Syeih Djaho was born in 1875 H in Jaho, his father named Tuanku Khadi Tambangan & his mother named umbuik, from childhood he was raised with religious education, studied quite diligently, his brain was intelligent,

Syeih Djaho's cultural treatise:

In 1888, he finished studying the Koran.
In 1888, he entered a boarding school at Mount Rajo led by Syeih Djafri.
In 1893, he entered the Tanjung Bungo Islamic boarding school, Padang Ganting with his teacher, Syeih Ayub.
It was at this boarding school that Syeih Djaho met Syeih Sulaiman Ar-Rasuly Candung who later became his close friend/comrade in arms.
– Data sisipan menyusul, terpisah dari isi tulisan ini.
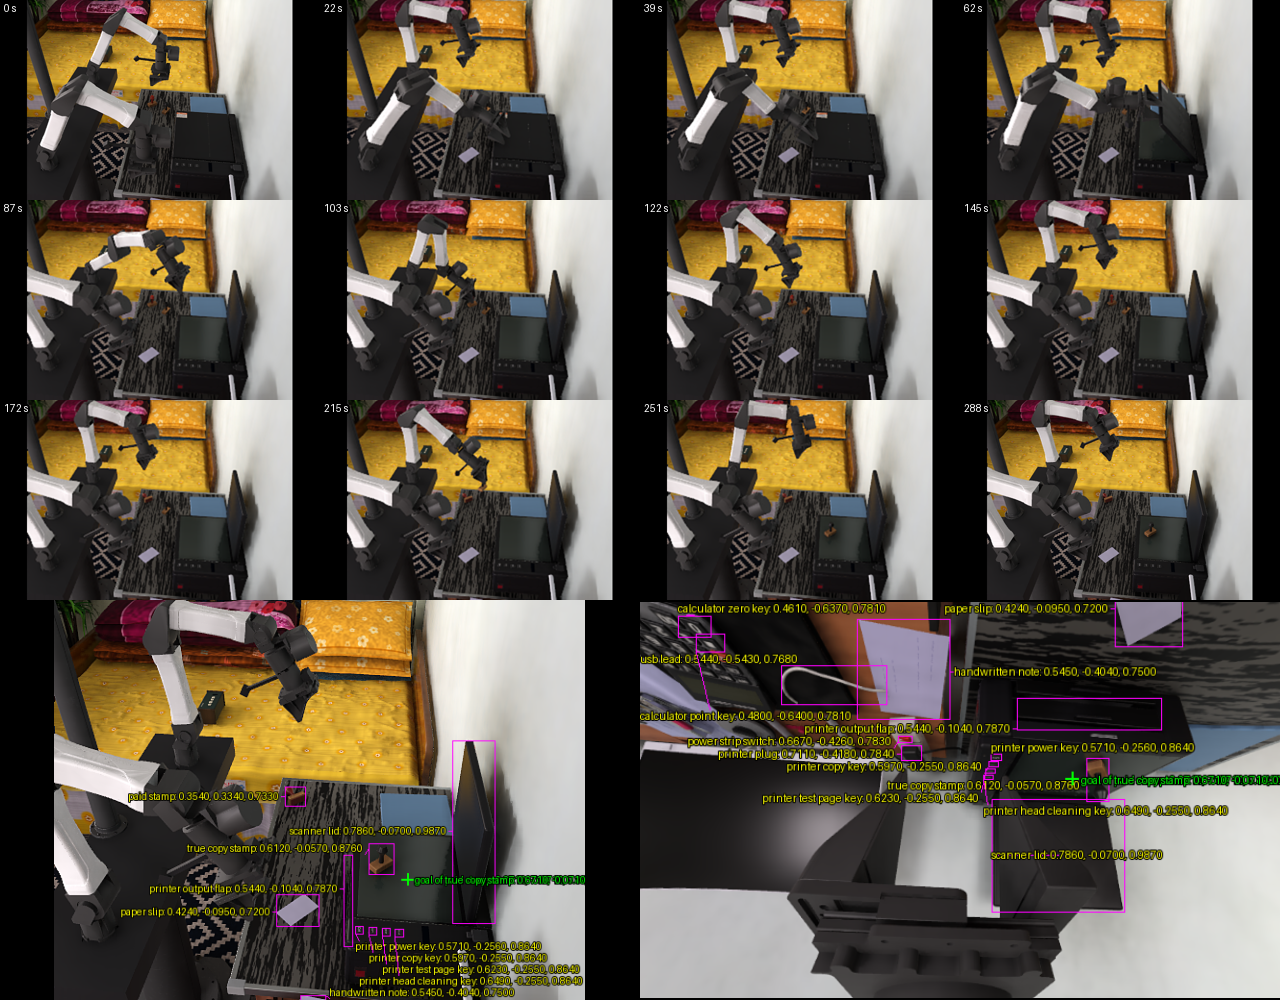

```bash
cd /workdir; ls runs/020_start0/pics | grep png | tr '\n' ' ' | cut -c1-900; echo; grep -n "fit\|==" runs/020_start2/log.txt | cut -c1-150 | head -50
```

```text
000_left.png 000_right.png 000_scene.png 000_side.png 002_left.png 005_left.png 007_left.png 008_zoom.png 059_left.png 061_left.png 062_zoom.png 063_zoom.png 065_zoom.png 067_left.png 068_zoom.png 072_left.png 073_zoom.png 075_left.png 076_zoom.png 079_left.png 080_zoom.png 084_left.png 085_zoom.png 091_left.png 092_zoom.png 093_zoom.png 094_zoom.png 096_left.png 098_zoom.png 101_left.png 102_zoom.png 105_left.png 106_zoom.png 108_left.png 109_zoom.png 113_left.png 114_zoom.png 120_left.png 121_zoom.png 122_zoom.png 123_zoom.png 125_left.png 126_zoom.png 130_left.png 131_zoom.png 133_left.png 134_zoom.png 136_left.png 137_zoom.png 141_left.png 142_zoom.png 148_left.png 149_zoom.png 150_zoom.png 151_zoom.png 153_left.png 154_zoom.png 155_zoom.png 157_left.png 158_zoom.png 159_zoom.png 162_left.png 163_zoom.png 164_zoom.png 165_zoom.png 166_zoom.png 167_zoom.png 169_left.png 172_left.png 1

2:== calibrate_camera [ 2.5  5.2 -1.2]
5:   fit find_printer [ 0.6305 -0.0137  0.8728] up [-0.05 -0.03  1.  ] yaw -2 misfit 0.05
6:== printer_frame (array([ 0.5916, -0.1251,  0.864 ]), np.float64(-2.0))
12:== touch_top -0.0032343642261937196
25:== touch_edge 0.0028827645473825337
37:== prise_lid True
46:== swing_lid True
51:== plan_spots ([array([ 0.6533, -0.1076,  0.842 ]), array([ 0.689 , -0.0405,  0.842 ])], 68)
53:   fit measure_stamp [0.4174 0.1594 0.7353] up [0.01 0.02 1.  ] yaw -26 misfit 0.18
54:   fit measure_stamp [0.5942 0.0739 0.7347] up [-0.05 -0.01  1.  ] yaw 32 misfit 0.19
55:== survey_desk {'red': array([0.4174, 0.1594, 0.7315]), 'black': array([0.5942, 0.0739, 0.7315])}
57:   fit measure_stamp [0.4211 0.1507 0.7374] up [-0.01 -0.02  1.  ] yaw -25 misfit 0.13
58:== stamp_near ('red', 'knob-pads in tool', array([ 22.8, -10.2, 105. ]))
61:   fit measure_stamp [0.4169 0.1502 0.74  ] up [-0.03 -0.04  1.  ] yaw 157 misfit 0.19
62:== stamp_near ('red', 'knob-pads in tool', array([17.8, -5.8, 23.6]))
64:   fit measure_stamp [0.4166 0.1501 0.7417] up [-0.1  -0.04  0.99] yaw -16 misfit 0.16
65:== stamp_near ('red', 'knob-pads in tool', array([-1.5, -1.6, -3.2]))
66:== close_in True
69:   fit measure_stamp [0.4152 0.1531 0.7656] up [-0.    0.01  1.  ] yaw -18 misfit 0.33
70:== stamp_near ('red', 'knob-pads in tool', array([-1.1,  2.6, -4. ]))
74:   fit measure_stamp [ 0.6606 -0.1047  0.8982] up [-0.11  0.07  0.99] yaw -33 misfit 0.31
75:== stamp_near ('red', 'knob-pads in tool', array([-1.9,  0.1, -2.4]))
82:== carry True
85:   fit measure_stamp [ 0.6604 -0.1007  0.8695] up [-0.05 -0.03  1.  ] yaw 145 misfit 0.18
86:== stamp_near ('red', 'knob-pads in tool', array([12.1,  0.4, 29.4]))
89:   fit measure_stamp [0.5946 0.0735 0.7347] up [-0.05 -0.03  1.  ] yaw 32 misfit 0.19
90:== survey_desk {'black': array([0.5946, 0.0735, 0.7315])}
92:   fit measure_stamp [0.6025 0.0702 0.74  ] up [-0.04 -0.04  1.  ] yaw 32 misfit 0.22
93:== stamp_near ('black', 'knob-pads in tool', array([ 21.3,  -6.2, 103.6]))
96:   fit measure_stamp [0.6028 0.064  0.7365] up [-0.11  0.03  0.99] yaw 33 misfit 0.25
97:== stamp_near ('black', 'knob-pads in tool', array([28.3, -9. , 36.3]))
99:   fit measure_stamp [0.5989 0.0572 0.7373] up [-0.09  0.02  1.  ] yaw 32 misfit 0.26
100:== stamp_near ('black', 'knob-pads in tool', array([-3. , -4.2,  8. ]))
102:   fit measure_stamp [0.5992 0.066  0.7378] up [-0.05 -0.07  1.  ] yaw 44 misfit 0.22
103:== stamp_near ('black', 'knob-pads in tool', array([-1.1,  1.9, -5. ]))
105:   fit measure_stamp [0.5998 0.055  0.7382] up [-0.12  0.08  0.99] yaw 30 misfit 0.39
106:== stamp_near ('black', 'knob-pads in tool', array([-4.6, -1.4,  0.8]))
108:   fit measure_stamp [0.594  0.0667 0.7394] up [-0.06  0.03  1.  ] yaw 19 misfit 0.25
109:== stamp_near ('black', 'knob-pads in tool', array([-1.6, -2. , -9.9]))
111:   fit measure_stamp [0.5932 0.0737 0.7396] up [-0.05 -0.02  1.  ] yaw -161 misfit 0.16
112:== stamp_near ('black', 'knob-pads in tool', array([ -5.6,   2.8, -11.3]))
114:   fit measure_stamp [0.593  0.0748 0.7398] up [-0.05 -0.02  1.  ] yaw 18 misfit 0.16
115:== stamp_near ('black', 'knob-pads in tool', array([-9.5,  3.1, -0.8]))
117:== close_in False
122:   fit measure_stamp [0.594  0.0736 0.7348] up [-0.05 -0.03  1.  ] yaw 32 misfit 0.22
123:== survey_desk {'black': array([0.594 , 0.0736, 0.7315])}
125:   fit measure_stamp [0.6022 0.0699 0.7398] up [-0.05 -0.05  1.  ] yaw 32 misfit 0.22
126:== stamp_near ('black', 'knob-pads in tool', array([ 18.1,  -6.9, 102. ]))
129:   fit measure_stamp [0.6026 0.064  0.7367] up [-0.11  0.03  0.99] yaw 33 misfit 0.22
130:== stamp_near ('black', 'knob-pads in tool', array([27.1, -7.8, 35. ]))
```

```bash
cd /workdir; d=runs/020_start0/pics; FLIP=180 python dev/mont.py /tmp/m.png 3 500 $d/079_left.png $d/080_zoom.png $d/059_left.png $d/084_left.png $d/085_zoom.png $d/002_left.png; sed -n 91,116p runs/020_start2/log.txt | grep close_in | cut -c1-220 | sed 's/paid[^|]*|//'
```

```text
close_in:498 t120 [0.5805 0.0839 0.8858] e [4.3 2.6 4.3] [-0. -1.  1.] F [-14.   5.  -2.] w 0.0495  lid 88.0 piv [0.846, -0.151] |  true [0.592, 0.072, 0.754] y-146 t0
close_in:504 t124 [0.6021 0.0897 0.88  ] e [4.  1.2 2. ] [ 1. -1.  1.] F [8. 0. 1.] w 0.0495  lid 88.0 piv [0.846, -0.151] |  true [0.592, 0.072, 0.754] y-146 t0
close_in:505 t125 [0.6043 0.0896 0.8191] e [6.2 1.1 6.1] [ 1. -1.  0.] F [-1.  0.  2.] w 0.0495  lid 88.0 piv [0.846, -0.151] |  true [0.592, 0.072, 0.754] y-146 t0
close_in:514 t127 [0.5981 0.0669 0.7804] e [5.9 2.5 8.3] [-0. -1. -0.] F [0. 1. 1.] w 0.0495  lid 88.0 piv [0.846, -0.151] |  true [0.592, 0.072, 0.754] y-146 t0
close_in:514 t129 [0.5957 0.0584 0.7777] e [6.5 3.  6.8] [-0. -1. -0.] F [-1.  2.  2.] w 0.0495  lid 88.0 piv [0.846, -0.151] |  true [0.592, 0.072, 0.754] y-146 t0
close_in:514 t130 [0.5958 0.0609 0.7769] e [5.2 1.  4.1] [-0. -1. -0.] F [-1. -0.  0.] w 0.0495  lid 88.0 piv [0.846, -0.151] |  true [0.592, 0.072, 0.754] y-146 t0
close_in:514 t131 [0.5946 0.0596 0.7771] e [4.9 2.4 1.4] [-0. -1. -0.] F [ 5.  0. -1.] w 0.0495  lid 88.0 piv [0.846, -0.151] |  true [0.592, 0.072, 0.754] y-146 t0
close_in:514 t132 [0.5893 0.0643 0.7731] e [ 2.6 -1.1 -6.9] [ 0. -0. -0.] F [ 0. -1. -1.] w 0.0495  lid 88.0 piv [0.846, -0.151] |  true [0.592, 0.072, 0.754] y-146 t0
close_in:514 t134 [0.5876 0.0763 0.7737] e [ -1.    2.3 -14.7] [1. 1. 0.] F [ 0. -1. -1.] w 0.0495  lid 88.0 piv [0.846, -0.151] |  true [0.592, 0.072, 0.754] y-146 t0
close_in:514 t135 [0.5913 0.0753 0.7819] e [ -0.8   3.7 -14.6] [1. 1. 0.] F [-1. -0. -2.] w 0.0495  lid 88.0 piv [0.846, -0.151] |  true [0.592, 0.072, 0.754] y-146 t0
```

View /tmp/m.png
In 1899 the two lovebirds moved to Biaro IV Angkek Canduang-Agam for one year there, then he moved again to Halaban, District 50 Kota to study at the Islamic boarding school there.
In 1908 Sheikh Djamil Djaho went to Mecca to study, according to information gathered by word of mouth that Sheikh Djamil Djaho was given the opportunity to pursue the Al-Haram mosque in Mecca.
In 1918 he returned to the country, immediately teaching in Joho and elsewhere in West Sumatra.
In 1924 Syeih Djaho founded an Islamic boarding school in his village (Joho).
In 1926 he founded the Muhammadiyah organization in Padang Panjang together with other intellectual figures.
In 1927, he together with Sheikh Muhammad Zair Simabur and S.Y.St.Mangkuto went to attend the Muhammadiyah congress in Pekalongan, Central Java.
In 1928 he together with Syeih Sulaiman Ar-Rasuly Canduang founded the Tarbiyah Islamiyah union organization.